Opinion · Voces de la precariedad

Este país no aguanta más

Ya es Septiembre; no me había dado ni cuenta…

En Septiembre todo el mundo vuelve a su rutina: a la vuelta a cole, la vuelta al trabajo y  la depresión posvacacional. Pero yo no. No tengo nada de eso, porque hace cinco años que no tengo vacaciones.

Mi vida se detuvo en enero de 2014, cuando despidieron a Paco, mi marido, que trabajaba en la planta de Coca-Cola en Fuenlabrada. Desde entonces, parece que solo vivo el “día de la marmota”. Solo tengo un único objetivo desde hace cinco años: QUE COCA-COLA PAGUE TODO EL DAÑO QUE NOS HA HECHO.

Desde que la  Audiencia Nacional dijera en junio del 2014 que el ERE ERA NULO, la empresa no ha hecho nada más que dilatar bajo subterfugios el cumplimento de la sentencia. El día 27 de septiembre volvemos a tener otro juicio, y ya van…no sé; he perdido la cuenta. Solo sé a ciencia cierta que hemos ganado todos y cada uno de los litigios. Y que aún así seguimos luchando.

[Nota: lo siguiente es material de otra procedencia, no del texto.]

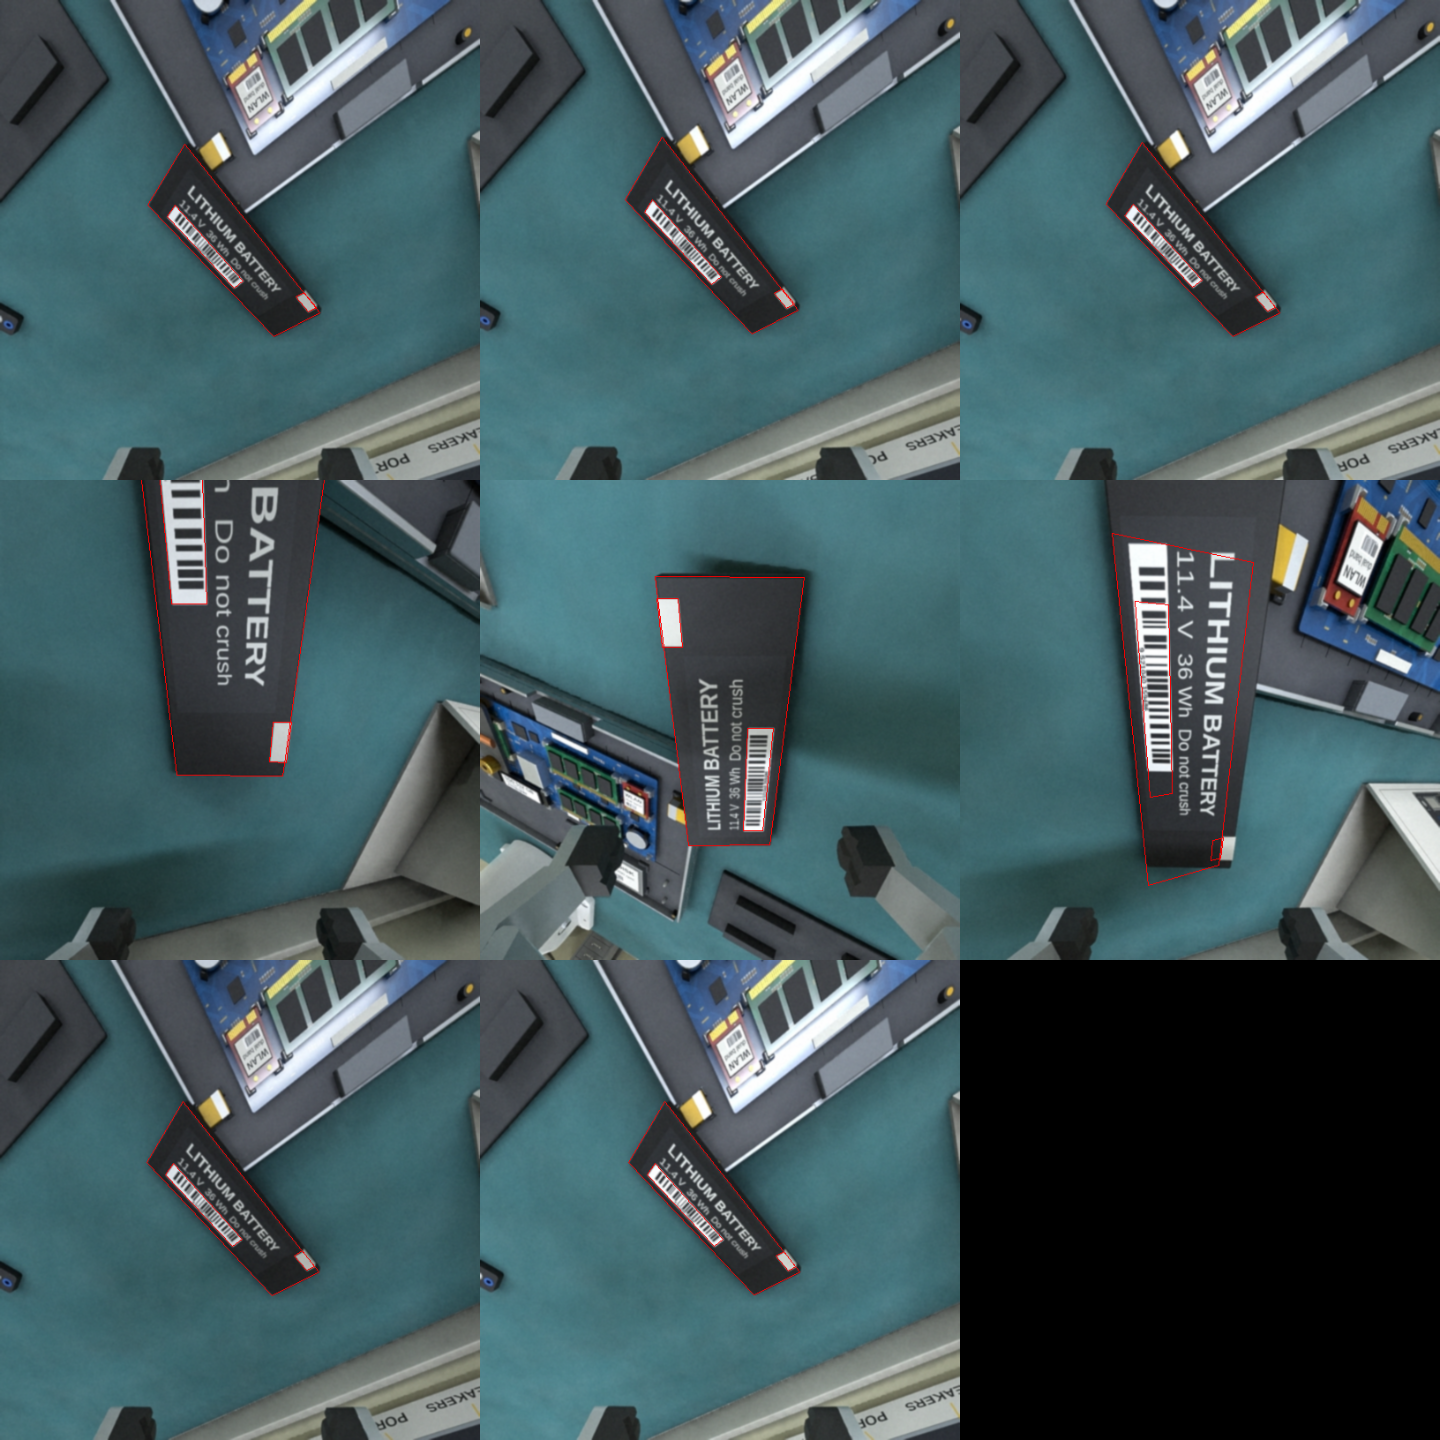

Nunca pensé que tendría alma de espartana, de luchadora, pero en estos casi cinco años no he dejado un solo día de batallar, e incluso me he metido en otras guerras. Solo cuando sales a la calle todos los días y dejas de mirarte el ombligo, te das cuenta que hay gente que está siendo desahuciada (como las vecinas de La Camocha); que los pensionistas no llegan a final de mes; que los fondos buitre están haciendo subir artificialmente el precio de los alquileres; que los taxistas pelean contra multinacionales con sede en paraísos fiscales por su futuro; que los bomberos forestales se juegan la vida por cuatro duros; que los trabajadores de Amazon no pueden ni siquiera parar para hacer pis; que las camareras de piso (las kellys) cobran menos de 2€ por habitación… que este país ya no aguanta más.

Este ERE me ha cambiado la vida, nunca volveré a ser la de antes, pero es que tampoco quiero ser la de antes: quiero sentirme poderosa, porque he luchado y porque he ganado. He ganado a Coca Cola, el icono del capitalismo, y ahora me siento casi imbatible. Y la empresa lo sabe.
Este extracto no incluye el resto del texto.